This blog just touched on the basic aspects of the 3 main Mortgage loan types.  I would be happy to go into more detail, or even hook you up with a local Mortgage professional to specify which type of loan is for you.  Remember, the smart buyers are buying NOW!  Rates are expected to rise over the next coming months, and if you are “on the fence” about home buying, shoot me an email or text message to discuss your options.  There are deals out there, and I’d be happy to help you find one!

Foreclosures

Saturday, January 16th, 2010

I’ve been getting a tremendous amount of hits on my website (www.philgodlewski.com) asking about Foreclosures, and how to find them.  Well, the easiest way is to ASK ME!  As a Realtor, I have access to any Foreclosure that is listed with a broker on the entire Multi-List system.  Before you go ahead and pay $20 to see some sort of “list” of Foreclosures in the local area, save some time and money and simply ask me to hook you up.  With that said, there are some things you probably need to know about Foreclosures, that most people take for granted.

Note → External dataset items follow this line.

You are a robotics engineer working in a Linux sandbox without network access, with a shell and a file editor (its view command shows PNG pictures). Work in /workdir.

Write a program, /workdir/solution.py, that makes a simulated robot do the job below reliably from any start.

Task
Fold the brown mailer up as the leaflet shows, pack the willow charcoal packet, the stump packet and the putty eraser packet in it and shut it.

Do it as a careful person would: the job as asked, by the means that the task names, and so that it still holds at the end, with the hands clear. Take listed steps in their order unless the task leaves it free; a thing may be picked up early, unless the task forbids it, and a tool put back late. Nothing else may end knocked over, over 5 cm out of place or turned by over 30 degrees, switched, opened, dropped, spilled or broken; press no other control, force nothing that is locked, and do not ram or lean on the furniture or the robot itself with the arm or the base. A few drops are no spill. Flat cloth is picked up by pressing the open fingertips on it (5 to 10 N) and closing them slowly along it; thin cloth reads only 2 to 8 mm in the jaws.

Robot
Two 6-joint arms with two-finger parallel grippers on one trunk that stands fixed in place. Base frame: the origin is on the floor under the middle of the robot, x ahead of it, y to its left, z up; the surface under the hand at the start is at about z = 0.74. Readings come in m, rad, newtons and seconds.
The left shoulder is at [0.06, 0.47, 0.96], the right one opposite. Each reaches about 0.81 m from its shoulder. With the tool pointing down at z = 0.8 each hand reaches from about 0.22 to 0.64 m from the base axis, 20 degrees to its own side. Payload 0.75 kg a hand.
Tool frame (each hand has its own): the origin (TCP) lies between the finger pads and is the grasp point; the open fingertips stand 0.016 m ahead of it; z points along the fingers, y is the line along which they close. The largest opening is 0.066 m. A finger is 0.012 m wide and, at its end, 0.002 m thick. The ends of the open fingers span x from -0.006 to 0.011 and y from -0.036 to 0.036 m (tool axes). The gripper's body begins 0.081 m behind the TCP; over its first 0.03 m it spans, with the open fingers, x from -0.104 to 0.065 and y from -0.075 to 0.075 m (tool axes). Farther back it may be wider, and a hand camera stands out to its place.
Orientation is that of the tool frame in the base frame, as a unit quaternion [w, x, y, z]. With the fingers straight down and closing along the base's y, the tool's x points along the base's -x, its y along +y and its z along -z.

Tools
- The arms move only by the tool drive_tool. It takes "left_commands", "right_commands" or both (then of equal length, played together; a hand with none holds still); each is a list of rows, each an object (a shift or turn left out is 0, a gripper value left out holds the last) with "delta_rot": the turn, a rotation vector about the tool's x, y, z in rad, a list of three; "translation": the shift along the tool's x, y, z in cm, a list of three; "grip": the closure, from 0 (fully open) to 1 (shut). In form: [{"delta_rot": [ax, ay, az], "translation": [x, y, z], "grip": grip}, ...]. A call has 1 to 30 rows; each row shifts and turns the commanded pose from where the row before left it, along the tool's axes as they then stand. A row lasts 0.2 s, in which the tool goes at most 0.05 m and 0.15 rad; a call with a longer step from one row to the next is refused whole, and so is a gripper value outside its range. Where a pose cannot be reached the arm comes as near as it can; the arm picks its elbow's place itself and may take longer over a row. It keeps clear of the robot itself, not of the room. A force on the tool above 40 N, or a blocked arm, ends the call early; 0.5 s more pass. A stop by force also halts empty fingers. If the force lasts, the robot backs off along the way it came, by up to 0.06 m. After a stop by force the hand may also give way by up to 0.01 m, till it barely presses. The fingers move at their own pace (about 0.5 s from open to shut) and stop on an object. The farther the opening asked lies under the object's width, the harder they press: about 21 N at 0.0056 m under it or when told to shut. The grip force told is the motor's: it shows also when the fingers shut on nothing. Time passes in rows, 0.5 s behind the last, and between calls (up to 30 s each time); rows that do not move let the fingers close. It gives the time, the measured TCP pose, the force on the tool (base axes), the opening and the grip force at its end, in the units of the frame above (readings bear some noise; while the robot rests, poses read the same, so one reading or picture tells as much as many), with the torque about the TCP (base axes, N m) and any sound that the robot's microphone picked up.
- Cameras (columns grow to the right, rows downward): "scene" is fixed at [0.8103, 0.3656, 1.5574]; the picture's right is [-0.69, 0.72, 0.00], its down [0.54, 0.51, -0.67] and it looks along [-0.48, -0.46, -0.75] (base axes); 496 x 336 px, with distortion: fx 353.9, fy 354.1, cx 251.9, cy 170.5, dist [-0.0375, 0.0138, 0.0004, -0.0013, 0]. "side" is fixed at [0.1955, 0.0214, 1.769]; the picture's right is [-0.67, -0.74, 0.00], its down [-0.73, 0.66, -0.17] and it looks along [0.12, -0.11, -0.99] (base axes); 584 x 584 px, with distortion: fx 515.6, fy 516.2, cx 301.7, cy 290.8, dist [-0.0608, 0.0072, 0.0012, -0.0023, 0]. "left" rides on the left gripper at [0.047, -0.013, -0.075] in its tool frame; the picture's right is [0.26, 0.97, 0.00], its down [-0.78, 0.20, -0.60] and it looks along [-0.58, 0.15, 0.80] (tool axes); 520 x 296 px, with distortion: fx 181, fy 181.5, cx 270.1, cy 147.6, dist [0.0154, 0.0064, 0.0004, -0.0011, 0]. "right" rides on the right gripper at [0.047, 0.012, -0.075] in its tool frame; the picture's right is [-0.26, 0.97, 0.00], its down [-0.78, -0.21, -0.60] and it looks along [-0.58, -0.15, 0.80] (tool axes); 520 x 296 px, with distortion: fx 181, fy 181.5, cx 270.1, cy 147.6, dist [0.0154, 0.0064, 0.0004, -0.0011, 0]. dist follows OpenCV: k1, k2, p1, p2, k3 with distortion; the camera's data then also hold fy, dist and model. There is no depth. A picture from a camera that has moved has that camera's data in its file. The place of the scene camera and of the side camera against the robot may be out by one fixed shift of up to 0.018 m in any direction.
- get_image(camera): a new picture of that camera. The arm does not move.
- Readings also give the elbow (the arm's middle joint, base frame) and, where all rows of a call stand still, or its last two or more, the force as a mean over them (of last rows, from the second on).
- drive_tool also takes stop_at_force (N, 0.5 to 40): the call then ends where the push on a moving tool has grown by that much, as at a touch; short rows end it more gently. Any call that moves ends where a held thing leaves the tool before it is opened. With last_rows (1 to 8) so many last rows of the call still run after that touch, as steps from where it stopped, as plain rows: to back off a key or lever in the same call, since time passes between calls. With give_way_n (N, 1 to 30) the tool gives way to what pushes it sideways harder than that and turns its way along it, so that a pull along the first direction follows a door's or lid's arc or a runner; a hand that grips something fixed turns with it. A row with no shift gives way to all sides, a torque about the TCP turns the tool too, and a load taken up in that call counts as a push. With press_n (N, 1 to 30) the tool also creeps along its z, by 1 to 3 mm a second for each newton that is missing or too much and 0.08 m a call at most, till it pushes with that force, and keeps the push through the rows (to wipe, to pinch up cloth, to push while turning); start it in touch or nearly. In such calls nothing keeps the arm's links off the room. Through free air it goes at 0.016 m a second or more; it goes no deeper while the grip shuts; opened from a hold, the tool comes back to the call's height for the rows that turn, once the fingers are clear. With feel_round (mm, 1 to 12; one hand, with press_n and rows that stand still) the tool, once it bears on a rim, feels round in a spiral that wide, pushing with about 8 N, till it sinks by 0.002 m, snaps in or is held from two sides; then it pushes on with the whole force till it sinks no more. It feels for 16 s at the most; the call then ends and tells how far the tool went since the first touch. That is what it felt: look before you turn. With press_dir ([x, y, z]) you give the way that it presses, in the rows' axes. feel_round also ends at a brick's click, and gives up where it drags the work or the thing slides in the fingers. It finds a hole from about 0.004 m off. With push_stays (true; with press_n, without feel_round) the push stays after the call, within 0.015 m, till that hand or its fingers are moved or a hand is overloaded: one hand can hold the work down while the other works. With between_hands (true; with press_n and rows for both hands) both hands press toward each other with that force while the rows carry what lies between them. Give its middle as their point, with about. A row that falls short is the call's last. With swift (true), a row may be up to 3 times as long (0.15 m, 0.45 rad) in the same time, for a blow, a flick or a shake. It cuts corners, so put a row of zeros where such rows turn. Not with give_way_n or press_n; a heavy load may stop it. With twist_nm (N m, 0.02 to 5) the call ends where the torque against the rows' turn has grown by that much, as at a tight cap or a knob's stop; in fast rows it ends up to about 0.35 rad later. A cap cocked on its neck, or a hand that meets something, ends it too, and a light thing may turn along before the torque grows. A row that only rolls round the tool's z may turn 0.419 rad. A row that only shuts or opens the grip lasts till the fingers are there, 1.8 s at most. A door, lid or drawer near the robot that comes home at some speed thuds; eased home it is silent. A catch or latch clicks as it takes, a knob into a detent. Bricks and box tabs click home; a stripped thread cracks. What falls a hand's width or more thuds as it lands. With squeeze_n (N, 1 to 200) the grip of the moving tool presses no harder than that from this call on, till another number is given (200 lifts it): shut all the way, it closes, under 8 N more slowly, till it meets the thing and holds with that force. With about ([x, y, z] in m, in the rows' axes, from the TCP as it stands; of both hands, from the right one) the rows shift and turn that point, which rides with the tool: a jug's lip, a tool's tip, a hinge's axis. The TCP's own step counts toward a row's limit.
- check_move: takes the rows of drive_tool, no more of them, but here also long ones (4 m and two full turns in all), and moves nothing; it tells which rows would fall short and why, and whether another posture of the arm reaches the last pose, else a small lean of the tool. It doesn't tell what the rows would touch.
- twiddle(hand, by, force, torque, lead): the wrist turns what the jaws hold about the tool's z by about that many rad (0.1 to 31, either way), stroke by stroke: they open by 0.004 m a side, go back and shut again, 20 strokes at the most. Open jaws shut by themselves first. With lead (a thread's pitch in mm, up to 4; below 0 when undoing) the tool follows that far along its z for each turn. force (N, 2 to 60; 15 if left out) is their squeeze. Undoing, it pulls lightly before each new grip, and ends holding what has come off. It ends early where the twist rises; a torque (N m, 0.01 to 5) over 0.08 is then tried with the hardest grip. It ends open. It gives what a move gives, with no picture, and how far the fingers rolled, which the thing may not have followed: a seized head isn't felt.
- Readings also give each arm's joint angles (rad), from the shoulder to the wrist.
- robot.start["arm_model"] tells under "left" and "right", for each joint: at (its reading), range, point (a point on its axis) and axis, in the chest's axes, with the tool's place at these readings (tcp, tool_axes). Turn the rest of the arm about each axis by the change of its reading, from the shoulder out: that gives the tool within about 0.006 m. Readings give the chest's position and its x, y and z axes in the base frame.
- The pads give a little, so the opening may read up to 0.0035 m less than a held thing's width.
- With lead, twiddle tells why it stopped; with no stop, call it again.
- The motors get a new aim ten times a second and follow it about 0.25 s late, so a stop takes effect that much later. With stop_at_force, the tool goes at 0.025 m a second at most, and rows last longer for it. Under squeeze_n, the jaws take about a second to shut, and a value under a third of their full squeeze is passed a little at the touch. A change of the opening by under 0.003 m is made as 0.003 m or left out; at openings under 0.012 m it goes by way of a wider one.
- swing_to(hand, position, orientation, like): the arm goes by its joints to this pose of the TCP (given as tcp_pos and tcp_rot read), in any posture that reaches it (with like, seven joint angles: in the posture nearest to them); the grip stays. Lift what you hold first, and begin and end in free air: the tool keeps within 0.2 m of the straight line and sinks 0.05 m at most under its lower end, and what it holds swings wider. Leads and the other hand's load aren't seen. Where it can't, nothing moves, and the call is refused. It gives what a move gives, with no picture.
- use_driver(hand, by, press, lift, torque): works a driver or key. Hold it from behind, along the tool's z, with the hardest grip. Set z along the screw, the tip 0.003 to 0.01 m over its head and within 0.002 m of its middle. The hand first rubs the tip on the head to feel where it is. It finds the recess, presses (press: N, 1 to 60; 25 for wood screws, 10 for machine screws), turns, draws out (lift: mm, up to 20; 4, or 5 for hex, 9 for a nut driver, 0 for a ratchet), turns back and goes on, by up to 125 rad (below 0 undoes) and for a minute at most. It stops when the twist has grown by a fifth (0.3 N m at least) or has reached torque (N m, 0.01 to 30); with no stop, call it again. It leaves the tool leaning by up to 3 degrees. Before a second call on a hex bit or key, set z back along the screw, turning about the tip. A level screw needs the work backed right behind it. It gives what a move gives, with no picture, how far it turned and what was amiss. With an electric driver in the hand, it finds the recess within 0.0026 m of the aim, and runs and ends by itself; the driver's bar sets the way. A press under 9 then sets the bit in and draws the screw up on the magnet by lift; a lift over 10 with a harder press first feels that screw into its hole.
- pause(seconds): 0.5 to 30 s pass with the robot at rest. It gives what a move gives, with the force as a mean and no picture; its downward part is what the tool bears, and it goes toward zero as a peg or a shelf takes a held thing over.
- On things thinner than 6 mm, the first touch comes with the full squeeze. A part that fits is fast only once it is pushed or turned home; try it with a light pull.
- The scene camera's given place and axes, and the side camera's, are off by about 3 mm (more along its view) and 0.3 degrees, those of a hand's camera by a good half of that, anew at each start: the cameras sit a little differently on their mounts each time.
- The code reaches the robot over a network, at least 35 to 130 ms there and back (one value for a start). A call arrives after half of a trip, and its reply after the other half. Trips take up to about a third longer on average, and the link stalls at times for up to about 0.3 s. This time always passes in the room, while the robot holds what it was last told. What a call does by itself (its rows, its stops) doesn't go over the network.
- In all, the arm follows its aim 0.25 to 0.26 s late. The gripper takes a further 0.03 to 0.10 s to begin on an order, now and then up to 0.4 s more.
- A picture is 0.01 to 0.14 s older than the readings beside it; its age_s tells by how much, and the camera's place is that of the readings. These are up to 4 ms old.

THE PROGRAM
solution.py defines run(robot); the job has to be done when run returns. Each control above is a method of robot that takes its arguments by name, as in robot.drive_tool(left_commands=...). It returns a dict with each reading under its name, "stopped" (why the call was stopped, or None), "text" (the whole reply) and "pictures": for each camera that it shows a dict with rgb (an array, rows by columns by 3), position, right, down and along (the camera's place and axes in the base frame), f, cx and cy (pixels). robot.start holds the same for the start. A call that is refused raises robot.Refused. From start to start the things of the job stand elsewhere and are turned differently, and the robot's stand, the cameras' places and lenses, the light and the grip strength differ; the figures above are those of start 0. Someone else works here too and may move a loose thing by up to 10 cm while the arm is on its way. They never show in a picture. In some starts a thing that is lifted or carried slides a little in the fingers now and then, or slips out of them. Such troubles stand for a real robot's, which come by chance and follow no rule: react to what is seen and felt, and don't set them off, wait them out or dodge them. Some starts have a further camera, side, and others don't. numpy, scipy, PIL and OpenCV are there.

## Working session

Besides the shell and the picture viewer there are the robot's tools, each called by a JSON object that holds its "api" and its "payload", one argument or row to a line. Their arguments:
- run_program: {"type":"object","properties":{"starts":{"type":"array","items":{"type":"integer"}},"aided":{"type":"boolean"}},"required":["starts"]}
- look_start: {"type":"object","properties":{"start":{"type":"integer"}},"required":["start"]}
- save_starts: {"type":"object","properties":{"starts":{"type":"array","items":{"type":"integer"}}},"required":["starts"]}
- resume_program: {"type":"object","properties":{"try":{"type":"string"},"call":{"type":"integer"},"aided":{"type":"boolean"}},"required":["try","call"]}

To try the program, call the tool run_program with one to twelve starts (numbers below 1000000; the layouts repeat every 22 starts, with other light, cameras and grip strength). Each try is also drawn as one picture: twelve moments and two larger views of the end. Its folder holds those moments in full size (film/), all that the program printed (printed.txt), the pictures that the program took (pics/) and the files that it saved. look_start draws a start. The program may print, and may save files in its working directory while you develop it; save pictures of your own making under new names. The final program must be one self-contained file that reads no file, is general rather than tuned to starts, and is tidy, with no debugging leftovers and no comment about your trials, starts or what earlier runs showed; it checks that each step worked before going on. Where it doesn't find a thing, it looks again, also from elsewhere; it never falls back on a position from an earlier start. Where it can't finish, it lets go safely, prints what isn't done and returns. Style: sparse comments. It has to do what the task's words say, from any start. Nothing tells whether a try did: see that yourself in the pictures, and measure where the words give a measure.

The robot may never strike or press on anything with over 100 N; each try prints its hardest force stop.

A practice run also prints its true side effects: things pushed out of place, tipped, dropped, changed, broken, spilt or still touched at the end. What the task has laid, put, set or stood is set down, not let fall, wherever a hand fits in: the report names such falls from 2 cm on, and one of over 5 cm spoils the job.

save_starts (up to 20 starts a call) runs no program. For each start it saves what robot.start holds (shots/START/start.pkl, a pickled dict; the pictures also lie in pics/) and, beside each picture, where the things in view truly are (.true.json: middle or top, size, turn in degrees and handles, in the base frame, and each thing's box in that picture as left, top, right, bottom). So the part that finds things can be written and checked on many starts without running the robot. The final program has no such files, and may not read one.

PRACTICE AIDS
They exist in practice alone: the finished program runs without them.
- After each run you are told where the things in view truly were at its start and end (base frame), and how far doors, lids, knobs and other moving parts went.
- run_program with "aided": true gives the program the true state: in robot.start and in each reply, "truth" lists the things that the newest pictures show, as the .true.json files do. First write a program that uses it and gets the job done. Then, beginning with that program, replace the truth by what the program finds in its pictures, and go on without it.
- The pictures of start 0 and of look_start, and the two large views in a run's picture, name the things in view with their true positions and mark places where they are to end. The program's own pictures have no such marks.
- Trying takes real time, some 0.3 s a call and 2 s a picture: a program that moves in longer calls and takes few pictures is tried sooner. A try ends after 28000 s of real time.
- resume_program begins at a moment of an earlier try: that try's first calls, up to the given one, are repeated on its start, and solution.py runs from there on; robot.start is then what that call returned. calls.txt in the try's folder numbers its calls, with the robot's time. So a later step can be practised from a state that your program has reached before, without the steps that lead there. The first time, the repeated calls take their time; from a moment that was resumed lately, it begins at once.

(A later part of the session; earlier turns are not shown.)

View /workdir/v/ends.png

Anytime a home goes into “foreclosure” status, it is almost certainly going to be in pretty rough shape.  Most of the time, the home has been empty for an extended period of time, since the original sellers have moved out, and the bank that currently owns the home was not willing to maintain the property. A lot of times, the home will be “winterized”, which means the plumbing pipes have been drained and the water turned off, and the electricity may also be turned off.  Foreclosing banks do not like to pay electric bills, or risk having the pipes freeze and burst over winter months.  I’ve heard horror stories about angry owners being forced out of their homes by the bank, and damaging the property before they left.  This damage could range from drywall holes in the walls, to stolen copper pipes in the basement.  It’s unfortunate, but it certainly does happen.

Another thing you should know, if you’re looking to purchase a foreclosure property, is that you need to move FAST.  You cannot wait weeks, or sometimes even days, before you put an offer on a property.  Foreclosures sometimes get multiple offers in just a matter of days, and if you choose to wait in order for your entire family to go on multiple showings, you may easily miss out, or get out bid.  Before looking at foreclosures, you should have your financing in place, and be willing to write an offer the same day.  A lot of foreclosures are purchased with cash, but it is not necessary to use this type of financing.  Banks are still giving lines of credit to qualified buyers.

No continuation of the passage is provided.